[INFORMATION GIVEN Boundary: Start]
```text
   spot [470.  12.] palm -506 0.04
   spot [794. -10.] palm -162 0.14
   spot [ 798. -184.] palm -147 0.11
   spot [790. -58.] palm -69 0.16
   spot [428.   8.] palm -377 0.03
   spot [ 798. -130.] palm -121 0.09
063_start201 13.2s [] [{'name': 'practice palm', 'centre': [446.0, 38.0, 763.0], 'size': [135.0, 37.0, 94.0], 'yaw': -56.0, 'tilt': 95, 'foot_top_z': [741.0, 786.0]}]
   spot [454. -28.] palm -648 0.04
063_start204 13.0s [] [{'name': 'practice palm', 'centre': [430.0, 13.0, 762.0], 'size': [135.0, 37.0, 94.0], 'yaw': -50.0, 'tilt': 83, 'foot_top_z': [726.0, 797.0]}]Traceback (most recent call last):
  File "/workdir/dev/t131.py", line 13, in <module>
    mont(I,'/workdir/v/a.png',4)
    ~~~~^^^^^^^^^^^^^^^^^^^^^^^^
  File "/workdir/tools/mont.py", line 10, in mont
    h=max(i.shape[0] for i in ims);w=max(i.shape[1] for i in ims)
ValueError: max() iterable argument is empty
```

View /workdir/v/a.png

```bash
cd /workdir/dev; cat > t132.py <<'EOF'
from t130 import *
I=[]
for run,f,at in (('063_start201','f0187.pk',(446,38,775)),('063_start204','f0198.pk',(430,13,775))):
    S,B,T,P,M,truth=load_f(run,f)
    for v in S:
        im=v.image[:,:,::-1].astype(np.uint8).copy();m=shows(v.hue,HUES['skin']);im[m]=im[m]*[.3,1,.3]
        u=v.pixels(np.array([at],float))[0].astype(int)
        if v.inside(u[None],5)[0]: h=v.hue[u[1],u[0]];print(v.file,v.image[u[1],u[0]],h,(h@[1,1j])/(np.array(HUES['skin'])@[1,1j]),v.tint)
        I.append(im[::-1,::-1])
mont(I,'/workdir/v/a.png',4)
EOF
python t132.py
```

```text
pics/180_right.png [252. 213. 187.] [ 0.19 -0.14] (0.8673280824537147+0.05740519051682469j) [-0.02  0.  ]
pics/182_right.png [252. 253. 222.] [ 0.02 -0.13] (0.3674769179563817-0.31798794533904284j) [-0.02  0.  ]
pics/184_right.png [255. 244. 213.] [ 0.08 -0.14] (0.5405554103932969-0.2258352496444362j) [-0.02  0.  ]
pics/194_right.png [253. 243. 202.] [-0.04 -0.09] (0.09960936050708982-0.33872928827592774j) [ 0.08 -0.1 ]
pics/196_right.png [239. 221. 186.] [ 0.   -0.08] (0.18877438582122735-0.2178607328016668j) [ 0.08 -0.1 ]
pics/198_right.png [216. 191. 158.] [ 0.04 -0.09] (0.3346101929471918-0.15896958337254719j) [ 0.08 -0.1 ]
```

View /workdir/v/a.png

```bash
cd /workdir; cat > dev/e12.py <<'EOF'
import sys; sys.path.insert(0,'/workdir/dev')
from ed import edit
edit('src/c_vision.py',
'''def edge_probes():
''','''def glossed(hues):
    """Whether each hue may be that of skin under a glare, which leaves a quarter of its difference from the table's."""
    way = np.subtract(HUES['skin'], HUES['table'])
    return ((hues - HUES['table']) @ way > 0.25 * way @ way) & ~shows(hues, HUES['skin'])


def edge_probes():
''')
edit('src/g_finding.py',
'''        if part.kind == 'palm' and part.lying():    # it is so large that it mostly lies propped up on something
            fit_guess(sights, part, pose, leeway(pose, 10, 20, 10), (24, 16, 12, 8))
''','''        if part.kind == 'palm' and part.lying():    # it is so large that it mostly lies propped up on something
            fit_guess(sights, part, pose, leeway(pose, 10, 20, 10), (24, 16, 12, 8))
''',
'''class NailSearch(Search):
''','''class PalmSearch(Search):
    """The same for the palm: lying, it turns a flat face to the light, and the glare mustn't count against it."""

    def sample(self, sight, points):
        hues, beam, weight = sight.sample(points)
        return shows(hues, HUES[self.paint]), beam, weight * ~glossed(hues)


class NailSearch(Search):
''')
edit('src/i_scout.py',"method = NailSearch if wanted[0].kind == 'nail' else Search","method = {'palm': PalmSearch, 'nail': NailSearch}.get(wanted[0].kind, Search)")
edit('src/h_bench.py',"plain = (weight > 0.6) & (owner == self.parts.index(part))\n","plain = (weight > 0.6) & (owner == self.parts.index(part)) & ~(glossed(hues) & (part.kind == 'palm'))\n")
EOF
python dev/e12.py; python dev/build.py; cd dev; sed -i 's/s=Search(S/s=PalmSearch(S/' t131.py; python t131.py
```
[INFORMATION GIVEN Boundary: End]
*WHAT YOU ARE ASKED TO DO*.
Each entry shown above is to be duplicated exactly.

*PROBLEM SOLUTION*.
```text
   spot [470.  12.] palm -506 0.04
   spot [794. -10.] palm -162 0.14
   spot [ 798. -184.] palm -147 0.11
   spot [790. -58.] palm -69 0.16
   spot [428.   8.] palm -377 0.03
   spot [ 798. -130.] palm -121 0.09
063_start201 13.2s [] [{'name': 'practice palm', 'centre': [446.0, 38.0, 763.0], 'size': [135.0, 37.0, 94.0], 'yaw': -56.0, 'tilt': 95, 'foot_top_z': [741.0, 786.0]}]
   spot [454. -28.] palm -648 0.04
063_start204 13.0s [] [{'name': 'practice palm', 'centre': [430.0, 13.0, 762.0], 'size': [135.0, 37.0, 94.0], 'yaw': -50.0, 'tilt': 83, 'foot_top_z': [726.0, 797.0]}]Traceback (most recent call last):
  File "/workdir/dev/t131.py", line 13, in <module>
    mont(I,'/workdir/v/a.png',4)
    ~~~~^^^^^^^^^^^^^^^^^^^^^^^^
  File "/workdir/tools/mont.py", line 10, in mont
    h=max(i.shape[0] for i in ims);w=max(i.shape[1] for i in ims)
ValueError: max() iterable argument is empty
```

View /workdir/v/a.png

```bash
cd /workdir/dev; cat > t132.py <<'EOF'
from t130 import *
I=[]
for run,f,at in (('063_start201','f0187.pk',(446,38,775)),('063_start204','f0198.pk',(430,13,775))):
    S,B,T,P,M,truth=load_f(run,f)
    for v in S:
        im=v.image[:,:,::-1].astype(np.uint8).copy();m=shows(v.hue,HUES['skin']);im[m]=im[m]*[.3,1,.3]
        u=v.pixels(np.array([at],float))[0].astype(int)
        if v.inside(u[None],5)[0]: h=v.hue[u[1],u[0]];print(v.file,v.image[u[1],u[0]],h,(h@[1,1j])/(np.array(HUES['skin'])@[1,1j]),v.tint)
        I.append(im[::-1,::-1])
mont(I,'/workdir/v/a.png',4)
EOF
python t132.py
```

```text
pics/180_right.png [252. 213. 187.] [ 0.19 -0.14] (0.8673280824537147+0.05740519051682469j) [-0.02  0.  ]
pics/182_right.png [252. 253. 222.] [ 0.02 -0.13] (0.3674769179563817-0.31798794533904284j) [-0.02  0.  ]
pics/184_right.png [255. 244. 213.] [ 0.08 -0.14] (0.5405554103932969-0.2258352496444362j) [-0.02  0.  ]
pics/194_right.png [253. 243. 202.] [-0.04 -0.09] (0.09960936050708982-0.33872928827592774j) [ 0.08 -0.1 ]
pics/196_right.png [239. 221. 186.] [ 0.   -0.08] (0.18877438582122735-0.2178607328016668j) [ 0.08 -0.1 ]
pics/198_right.png [216. 191. 158.] [ 0.04 -0.09] (0.3346101929471918-0.15896958337254719j) [ 0.08 -0.1 ]
```

View /workdir/v/a.png

```bash
cd /workdir; cat > dev/e12.py <<'EOF'
import sys; sys.path.insert(0,'/workdir/dev')
from ed import edit
edit('src/c_vision.py',
'''def edge_probes():
''','''def glossed(hues):
    """Whether each hue may be that of skin under a glare, which leaves a quarter of its difference from the table's."""
    way = np.subtract(HUES['skin'], HUES['table'])
    return ((hues - HUES['table']) @ way > 0.25 * way @ way) & ~shows(hues, HUES['skin'])


def edge_probes():
''')
edit('src/g_finding.py',
'''        if part.kind == 'palm' and part.lying():    # it is so large that it mostly lies propped up on something
            fit_guess(sights, part, pose, leeway(pose, 10, 20, 10), (24, 16, 12, 8))
''','''        if part.kind == 'palm' and part.lying():    # it is so large that it mostly lies propped up on something
            fit_guess(sights, part, pose, leeway(pose, 10, 20, 10), (24, 16, 12, 8))
''',
'''class NailSearch(Search):
''','''class PalmSearch(Search):
    """The same for the palm: lying, it turns a flat face to the light, and the glare mustn't count against it."""

    def sample(self, sight, points):
        hues, beam, weight = sight.sample(points)
        return shows(hues, HUES[self.paint]), beam, weight * ~glossed(hues)


class NailSearch(Search):
''')
edit('src/i_scout.py',"method = NailSearch if wanted[0].kind == 'nail' else Search","method = {'palm': PalmSearch, 'nail': NailSearch}.get(wanted[0].kind, Search)")
edit('src/h_bench.py',"plain = (weight > 0.6) & (owner == self.parts.index(part))\n","plain = (weight > 0.6) & (owner == self.parts.index(part)) & ~(glossed(hues) & (part.kind == 'palm'))\n")
EOF
python dev/e12.py; python dev/build.py; cd dev; sed -i 's/s=Search(S/s=PalmSearch(S/' t131.py; python t131.py
```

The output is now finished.